Het Victoriameer is het op een na grootste meer ter wereld en de bron van de Witte Nijl. Het is het grootste nationale park van Afrika (26 kilometer lang en 3 tot 10 kilometer breed). Meer dan driekwart van de 25.000 hectare is bedekt met ongerept equatoriaal bos – een ongebruikelijke beschermde habitat voor de Afrikaanse fauna. Het bevindt zich in Oost-Afrika tussen Tanzania, Oeganda en Kenia.
Het is een zeldzaam voorrecht om voet te zetten op Rubondo. Behalve een handvol parkwachters, onderzoekers en kampeerders is het eiland onbewoond door mensen en is het gereserveerd als toevluchtsoord voor bedreigde chimpansees, olifantenfamilies en de verlegen sitatunga-antilope. Het omringende water van het Victoriameer is een cruciale broedplaats voor tilapia en de enorme nijlbaars. Deze unieke hoek van Afrika is een toevluchtsoord voor slechts een handvol gelukkige – en onverschrokken – reizigers.

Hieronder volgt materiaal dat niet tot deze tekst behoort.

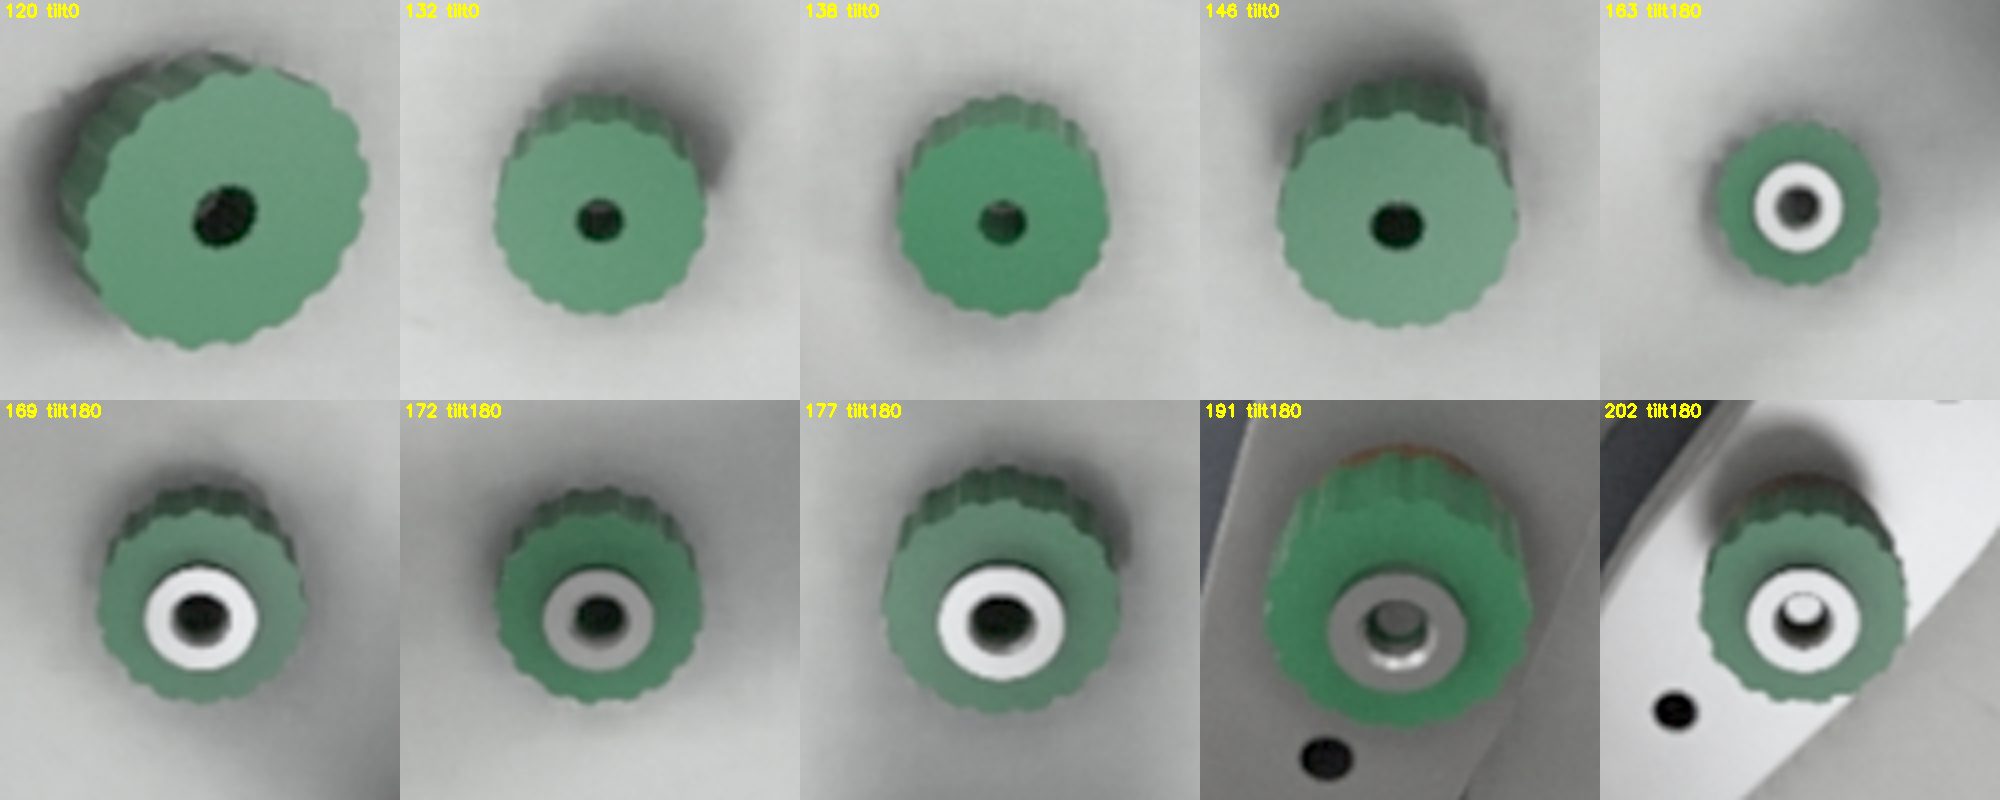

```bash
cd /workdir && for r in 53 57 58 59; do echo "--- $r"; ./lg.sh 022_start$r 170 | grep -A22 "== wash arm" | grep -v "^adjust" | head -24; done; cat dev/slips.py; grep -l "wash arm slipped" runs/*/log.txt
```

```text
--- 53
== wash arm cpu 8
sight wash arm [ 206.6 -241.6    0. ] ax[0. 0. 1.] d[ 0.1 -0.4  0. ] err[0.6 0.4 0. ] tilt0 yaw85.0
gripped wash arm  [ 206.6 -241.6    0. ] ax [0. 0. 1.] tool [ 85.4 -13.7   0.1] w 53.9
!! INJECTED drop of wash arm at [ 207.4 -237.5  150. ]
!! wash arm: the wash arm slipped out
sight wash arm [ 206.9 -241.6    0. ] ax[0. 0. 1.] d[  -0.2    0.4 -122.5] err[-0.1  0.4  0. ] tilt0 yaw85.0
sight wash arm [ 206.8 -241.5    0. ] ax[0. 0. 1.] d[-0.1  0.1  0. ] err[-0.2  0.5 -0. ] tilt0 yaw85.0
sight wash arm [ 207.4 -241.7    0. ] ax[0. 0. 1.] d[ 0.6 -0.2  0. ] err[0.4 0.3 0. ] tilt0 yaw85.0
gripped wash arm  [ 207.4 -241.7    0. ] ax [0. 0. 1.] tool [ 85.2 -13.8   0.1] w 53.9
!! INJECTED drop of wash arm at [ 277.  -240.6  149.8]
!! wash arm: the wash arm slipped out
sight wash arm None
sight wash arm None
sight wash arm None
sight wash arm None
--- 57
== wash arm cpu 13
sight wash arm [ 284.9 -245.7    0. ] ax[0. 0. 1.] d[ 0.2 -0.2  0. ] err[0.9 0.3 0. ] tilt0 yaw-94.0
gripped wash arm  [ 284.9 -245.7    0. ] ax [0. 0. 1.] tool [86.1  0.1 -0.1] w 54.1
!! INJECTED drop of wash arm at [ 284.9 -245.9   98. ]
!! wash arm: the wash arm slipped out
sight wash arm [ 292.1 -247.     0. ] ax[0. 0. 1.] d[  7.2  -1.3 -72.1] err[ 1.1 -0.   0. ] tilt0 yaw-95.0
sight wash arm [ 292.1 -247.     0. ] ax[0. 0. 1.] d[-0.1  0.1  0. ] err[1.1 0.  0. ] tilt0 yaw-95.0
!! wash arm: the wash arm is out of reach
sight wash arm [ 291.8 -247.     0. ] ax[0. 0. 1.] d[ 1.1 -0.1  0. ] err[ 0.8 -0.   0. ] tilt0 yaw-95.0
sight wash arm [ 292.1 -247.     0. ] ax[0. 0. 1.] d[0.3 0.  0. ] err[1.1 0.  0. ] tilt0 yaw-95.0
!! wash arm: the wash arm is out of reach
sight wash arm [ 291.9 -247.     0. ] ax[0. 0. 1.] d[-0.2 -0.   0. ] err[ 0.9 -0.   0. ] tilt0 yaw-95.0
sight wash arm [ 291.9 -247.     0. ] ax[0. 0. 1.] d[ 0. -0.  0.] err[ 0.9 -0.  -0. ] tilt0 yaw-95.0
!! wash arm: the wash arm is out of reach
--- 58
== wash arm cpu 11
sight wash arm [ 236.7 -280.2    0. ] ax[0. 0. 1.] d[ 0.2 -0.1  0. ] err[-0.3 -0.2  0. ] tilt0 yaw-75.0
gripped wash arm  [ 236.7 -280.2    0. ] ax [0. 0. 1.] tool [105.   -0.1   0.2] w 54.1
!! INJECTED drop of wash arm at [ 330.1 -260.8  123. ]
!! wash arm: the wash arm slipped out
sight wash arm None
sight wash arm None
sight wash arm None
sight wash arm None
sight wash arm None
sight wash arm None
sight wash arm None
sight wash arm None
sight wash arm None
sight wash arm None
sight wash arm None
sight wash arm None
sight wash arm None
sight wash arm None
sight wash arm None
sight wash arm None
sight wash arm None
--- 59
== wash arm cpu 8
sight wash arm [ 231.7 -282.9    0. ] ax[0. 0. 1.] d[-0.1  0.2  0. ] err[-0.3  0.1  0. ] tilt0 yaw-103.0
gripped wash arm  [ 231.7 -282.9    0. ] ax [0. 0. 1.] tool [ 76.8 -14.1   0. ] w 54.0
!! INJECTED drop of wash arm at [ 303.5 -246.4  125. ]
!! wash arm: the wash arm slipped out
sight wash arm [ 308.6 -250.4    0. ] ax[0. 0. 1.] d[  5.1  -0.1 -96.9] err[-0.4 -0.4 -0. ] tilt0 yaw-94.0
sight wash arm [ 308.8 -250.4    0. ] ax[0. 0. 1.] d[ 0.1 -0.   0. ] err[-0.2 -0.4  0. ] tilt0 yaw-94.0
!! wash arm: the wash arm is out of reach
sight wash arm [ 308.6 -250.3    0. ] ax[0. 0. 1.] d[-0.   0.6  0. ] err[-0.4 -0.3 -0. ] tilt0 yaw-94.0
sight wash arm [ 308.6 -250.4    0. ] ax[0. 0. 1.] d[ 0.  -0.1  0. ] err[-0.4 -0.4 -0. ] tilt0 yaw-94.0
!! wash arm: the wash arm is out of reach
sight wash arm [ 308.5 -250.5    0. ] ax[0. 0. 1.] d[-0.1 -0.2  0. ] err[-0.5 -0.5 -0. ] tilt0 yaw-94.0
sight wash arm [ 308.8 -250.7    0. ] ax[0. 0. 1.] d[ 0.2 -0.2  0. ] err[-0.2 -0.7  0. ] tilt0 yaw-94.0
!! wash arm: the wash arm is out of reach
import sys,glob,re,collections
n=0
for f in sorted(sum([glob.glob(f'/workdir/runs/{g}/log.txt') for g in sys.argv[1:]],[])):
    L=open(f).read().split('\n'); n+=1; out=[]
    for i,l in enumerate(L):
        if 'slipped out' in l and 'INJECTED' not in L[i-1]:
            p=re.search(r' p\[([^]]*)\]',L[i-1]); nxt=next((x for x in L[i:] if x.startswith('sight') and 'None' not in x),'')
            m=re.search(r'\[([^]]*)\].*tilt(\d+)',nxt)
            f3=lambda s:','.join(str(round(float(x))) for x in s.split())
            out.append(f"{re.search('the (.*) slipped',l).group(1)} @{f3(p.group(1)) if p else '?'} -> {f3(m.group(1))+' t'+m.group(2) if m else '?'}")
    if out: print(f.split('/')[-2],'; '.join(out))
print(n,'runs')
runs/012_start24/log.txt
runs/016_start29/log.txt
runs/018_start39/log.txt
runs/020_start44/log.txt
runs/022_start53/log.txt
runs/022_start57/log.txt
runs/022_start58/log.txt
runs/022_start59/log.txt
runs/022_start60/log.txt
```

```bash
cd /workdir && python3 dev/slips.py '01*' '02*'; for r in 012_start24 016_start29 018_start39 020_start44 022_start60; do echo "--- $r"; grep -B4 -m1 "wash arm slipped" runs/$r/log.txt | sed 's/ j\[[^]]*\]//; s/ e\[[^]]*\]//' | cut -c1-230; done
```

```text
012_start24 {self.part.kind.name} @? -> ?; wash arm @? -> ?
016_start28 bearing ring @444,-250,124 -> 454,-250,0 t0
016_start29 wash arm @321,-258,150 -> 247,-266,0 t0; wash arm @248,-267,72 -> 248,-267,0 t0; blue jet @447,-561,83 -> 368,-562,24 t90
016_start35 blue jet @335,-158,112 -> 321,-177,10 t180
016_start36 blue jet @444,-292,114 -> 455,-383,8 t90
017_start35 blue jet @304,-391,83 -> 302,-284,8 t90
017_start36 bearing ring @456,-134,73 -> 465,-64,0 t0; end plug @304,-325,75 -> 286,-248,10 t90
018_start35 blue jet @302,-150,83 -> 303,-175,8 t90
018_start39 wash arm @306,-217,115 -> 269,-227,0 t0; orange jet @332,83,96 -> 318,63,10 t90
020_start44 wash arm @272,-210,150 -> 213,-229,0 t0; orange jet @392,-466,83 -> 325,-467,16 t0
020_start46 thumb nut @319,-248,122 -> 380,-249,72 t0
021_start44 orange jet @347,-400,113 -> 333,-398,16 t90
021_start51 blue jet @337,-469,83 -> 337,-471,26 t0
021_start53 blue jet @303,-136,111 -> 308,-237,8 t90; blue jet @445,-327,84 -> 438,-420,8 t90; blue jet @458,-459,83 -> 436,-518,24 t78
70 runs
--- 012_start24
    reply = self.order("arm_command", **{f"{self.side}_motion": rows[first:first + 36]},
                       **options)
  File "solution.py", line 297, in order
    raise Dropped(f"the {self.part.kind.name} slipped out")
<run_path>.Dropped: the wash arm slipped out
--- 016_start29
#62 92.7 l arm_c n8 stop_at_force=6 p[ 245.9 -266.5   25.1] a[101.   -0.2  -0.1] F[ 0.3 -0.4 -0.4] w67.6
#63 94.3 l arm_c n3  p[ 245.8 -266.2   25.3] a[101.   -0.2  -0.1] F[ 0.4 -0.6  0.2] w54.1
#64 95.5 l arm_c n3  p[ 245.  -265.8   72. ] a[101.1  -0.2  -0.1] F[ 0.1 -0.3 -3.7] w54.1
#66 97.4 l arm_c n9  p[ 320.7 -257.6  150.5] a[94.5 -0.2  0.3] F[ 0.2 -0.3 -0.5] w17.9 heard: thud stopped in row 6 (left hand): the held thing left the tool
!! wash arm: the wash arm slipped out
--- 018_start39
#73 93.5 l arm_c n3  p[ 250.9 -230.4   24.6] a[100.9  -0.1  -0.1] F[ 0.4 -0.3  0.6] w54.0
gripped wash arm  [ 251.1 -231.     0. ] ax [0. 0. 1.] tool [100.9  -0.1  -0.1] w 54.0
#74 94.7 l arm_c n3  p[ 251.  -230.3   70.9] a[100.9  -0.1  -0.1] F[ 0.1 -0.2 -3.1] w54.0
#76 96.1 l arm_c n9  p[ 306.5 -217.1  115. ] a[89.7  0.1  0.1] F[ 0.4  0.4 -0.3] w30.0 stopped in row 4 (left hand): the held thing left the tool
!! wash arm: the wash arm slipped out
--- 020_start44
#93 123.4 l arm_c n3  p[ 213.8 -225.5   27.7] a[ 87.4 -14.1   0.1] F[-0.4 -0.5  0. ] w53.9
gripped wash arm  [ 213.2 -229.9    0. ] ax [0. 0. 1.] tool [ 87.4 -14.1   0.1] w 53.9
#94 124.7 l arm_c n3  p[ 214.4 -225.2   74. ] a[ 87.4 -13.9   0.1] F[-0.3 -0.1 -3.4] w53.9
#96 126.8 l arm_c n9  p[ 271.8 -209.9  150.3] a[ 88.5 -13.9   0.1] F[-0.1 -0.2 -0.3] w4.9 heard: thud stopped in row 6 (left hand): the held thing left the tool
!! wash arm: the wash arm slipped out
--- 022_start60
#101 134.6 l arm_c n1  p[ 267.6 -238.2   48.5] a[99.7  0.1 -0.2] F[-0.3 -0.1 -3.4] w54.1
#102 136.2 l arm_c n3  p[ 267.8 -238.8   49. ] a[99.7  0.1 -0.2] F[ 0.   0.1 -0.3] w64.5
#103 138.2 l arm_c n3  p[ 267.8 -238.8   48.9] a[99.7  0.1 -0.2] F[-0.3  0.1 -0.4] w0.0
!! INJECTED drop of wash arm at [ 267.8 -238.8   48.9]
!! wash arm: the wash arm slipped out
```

De Masa Hills in het uiterste zuiden van Rubondo zijn het hoogste punt van het eiland (1 486 m boven de zeespiegel, maar slechts 350 m boven het niveau van het meer). Vier vulkanisch gevormde heuvels, verbonden door drie landtongen, vormen het eiland. Een groot deel van het land is bedekt met ongerepte gemengde altijdgroene en halfverliezende equatoriale bossen met een dichte onderlaag van lianen. Tussen de bossen liggen graslanden en enkele acaciabossen. Rotsachtige gebieden en zandstranden vormen de oostelijke oever van het meer, terwijl de papyrusmoerassen aan de westelijke oever een waterig toevluchtsoord zijn voor de schuwe sitatunga-antilope, een semi-aquatisch dier dat een gewaardeerde bezienswaardigheid is.
Van november tot maart bloeien in het bos tot 40 soorten wilde orchideeën, die een duizelingwekkende reeks vlinders aantrekken. En met meer dan 300 inheemse en trekvogelsoorten is het eiland een ornithologisch paradijs.